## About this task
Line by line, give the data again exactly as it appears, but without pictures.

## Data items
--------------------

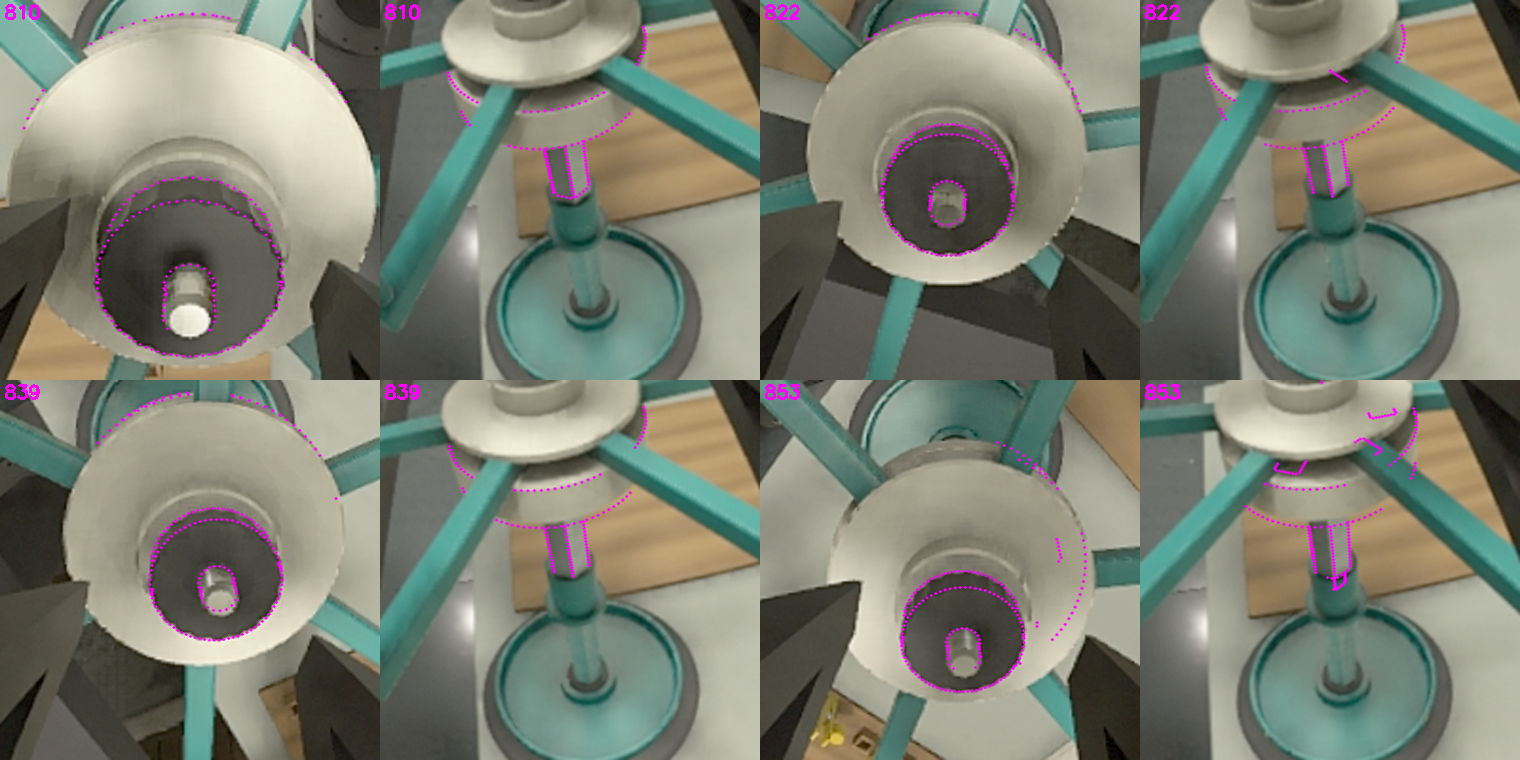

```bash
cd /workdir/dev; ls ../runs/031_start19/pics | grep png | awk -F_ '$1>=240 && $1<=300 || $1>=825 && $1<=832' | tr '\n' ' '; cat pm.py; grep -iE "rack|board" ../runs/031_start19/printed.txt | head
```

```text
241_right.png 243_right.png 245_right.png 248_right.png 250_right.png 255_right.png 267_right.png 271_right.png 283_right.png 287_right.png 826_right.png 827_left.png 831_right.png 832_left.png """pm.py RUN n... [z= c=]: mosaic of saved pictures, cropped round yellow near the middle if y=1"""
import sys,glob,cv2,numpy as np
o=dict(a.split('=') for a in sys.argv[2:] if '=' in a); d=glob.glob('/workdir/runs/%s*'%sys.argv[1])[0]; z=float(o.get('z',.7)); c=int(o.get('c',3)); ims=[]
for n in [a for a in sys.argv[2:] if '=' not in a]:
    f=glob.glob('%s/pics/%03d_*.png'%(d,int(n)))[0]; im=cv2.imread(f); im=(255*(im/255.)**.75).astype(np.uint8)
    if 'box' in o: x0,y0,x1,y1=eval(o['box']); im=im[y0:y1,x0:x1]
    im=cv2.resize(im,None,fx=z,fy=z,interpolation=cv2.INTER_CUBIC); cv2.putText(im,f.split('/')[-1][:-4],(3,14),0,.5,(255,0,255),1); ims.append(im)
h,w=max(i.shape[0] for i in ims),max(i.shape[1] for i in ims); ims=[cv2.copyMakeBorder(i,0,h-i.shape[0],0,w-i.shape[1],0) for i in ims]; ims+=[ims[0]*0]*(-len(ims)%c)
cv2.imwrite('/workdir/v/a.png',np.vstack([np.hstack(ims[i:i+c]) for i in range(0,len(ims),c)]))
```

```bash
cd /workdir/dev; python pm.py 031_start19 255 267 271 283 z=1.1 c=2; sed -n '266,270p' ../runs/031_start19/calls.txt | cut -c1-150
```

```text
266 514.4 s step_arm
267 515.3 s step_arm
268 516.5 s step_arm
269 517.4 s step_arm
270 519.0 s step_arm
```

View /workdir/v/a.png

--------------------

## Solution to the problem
```bash
cd /workdir/dev; ls ../runs/031_start19/pics | grep png | awk -F_ '$1>=240 && $1<=300 || $1>=825 && $1<=832' | tr '\n' ' '; cat pm.py; grep -iE "rack|board" ../runs/031_start19/printed.txt | head
```

```text
241_right.png 243_right.png 245_right.png 248_right.png 250_right.png 255_right.png 267_right.png 271_right.png 283_right.png 287_right.png 826_right.png 827_left.png 831_right.png 832_left.png """pm.py RUN n... [z= c=]: mosaic of saved pictures, cropped round yellow near the middle if y=1"""
import sys,glob,cv2,numpy as np
o=dict(a.split('=') for a in sys.argv[2:] if '=' in a); d=glob.glob('/workdir/runs/%s*'%sys.argv[1])[0]; z=float(o.get('z',.7)); c=int(o.get('c',3)); ims=[]
for n in [a for a in sys.argv[2:] if '=' not in a]:
    f=glob.glob('%s/pics/%03d_*.png'%(d,int(n)))[0]; im=cv2.imread(f); im=(255*(im/255.)**.75).astype(np.uint8)
    if 'box' in o: x0,y0,x1,y1=eval(o['box']); im=im[y0:y1,x0:x1]
    im=cv2.resize(im,None,fx=z,fy=z,interpolation=cv2.INTER_CUBIC); cv2.putText(im,f.split('/')[-1][:-4],(3,14),0,.5,(255,0,255),1); ims.append(im)
h,w=max(i.shape[0] for i in ims),max(i.shape[1] for i in ims); ims=[cv2.copyMakeBorder(i,0,h-i.shape[0],0,w-i.shape[1],0) for i in ims]; ims+=[ims[0]*0]*(-len(ims)%c)
cv2.imwrite('/workdir/v/a.png',np.vstack([np.hstack(ims[i:i+c]) for i in range(0,len(ims),c)]))
```

```bash
cd /workdir/dev; python pm.py 031_start19 255 267 271 283 z=1.1 c=2; sed -n '266,270p' ../runs/031_start19/calls.txt | cut -c1-150
```

```text
266 514.4 s step_arm
267 515.3 s step_arm
268 516.5 s step_arm
269 517.4 s step_arm
270 519.0 s step_arm
```

View /workdir/v/a.png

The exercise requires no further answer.